What you might be seeing is the output of whatever tool processes
the "source" files (nroff/troff for man pages, I think texinfo for
info pages). It may well include things other than 7-bit ASCII.

What ever it is, it certainly doesn't pass *your* muster where if it
isn't hand-hackable in a text editor it sucks. :)

Seems to me it should be left as an exercise for the person who's
proposing it. I'm not sure I recognize the ">:>" emoticon (?).

Devil-grin.

* Emacs: it's so malleable, Christ alone knows what will do what if
you start up a copy other than one nobody else has ever had access to
to reconfigure. A shared copy? *shudder*

What in the world are you talking about here.

Emacs. It's so changeable and configurable that if you use a copy that
isn't exclusively yours you have no way of predicting how it may
behave. The previous user might have rebound every key to "blink and
beep" to make it emulate vi, for all you know. ;)

I dare say that there isn't a unix commandline/console-mode tool made,
interactive or otherwise, that *fails* to violate the principle of
least surprise.

Predictable?

*shakes head*

"Choosy about its friends".

Most illogical.

"In some respect" .... "(IMO)" .... I don't know what more I
could do to avoid a flame-fest, short of just keeping quiet when
I don't agree with you.

Agree with me where? I didn't display any partisanship until after you
did. Well, unless merely mentioning the (handy!) charmap tool is
somehow sufficient. :) (And you *still* haven't indicated that you
have anything like its functionality. You can apparently blind-insert
unicode into your stuff, and maybe even with a graphical system see
the glyphs you typed after the fact, but if you're looking for say U-
umlaut and can't remember what arcane key combination summons it forth
from the netherworld, you're screwed. I, on the other hand, may forget
the alt+numpad combo for it, but all I need to do is fire up charmap,
pick it out *visually* (a U with two dots above it is easy to spot),
and copy it, then paste it. (Oh my -- the Windows clipboard strikes
again!)

[appears to accuse me of lying again and then...]
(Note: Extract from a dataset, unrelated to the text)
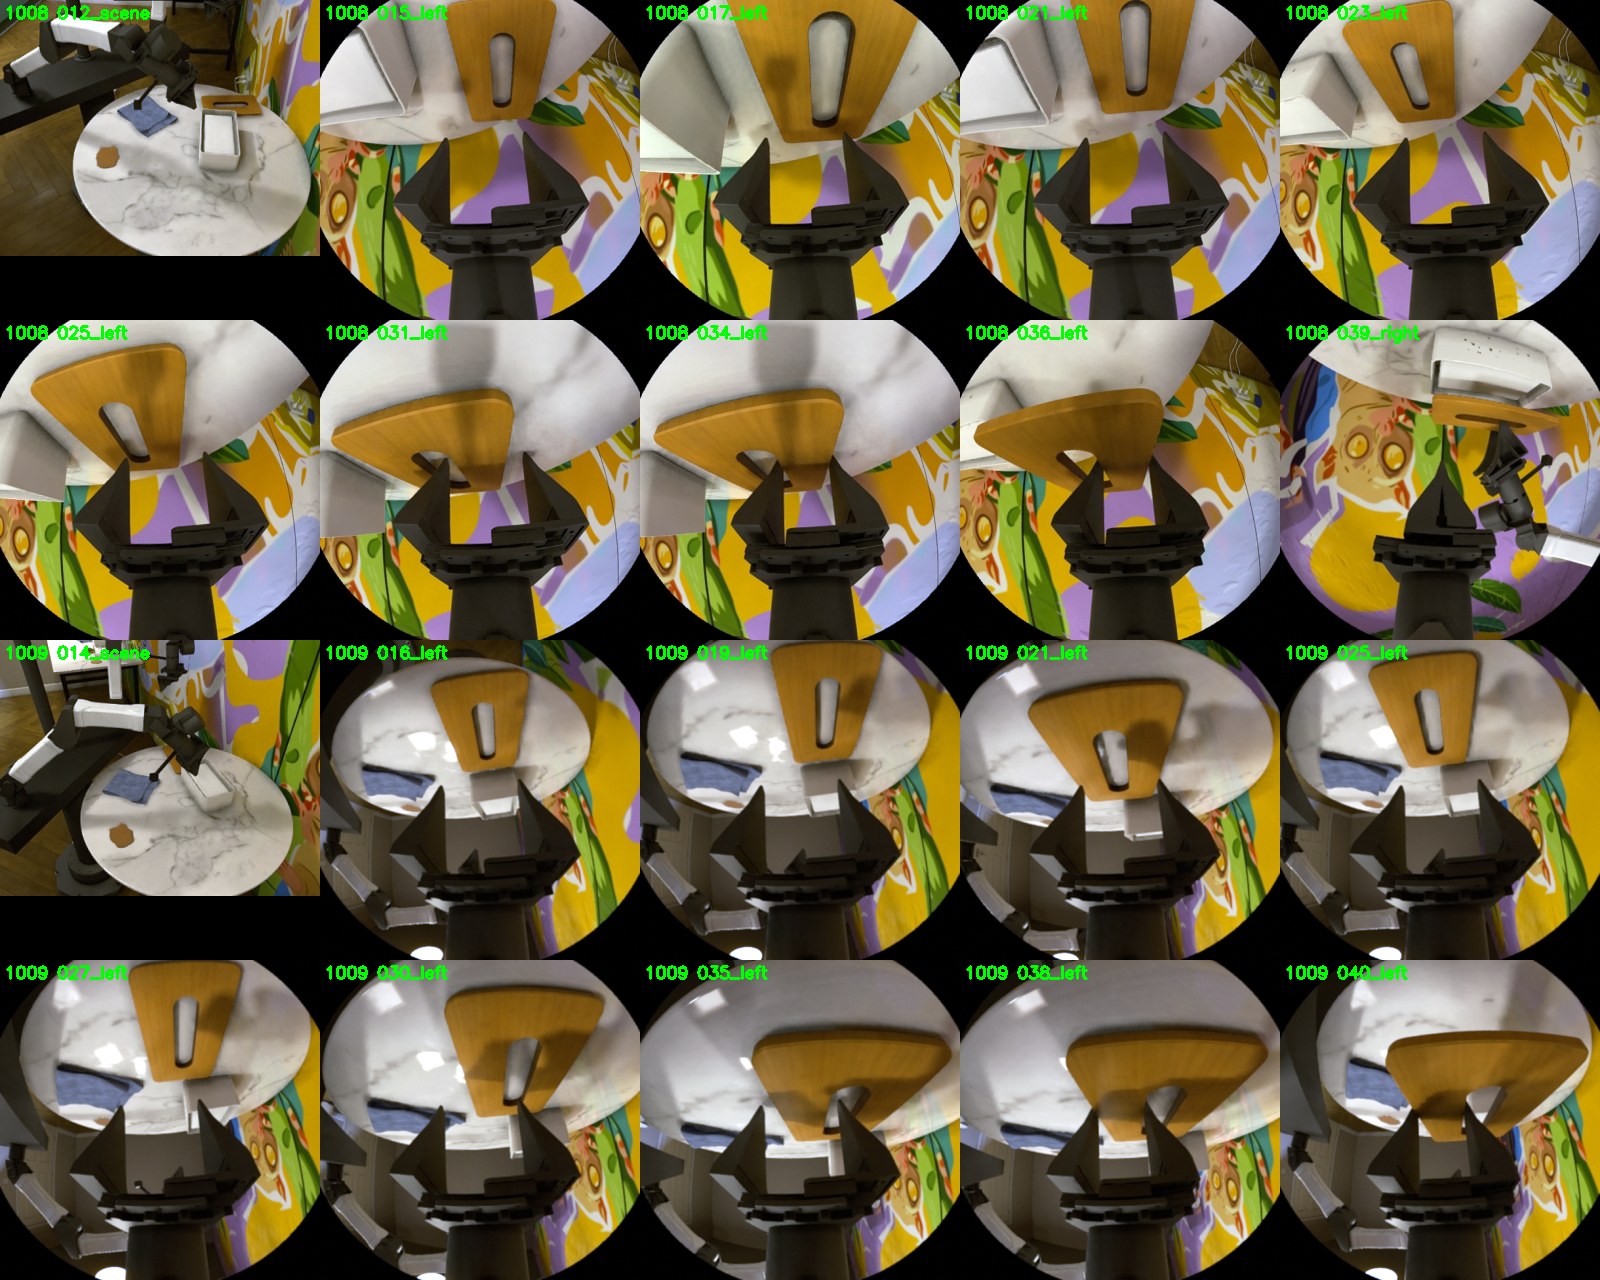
I don't accuse you of "lying" in the sense of deliberately saying
things you know to be untrue. However, sometimes I believe you
[insult deleted]

Oh boy. Here we go again...

Eh? It's GPL. You can surely get, install, and use a copy gratis just
as you could in the past. If Red Hat won't provide a copy without
money someone else surely will.

Correct. But the joke doesn't work as well as it used to,
because Red Hat's particular distribution is, as far as I know,
only available by paying their support fee.

I don't see how they can restrict others from *re*distributing it
freely, given the requirements of the GPL that they must adhere to.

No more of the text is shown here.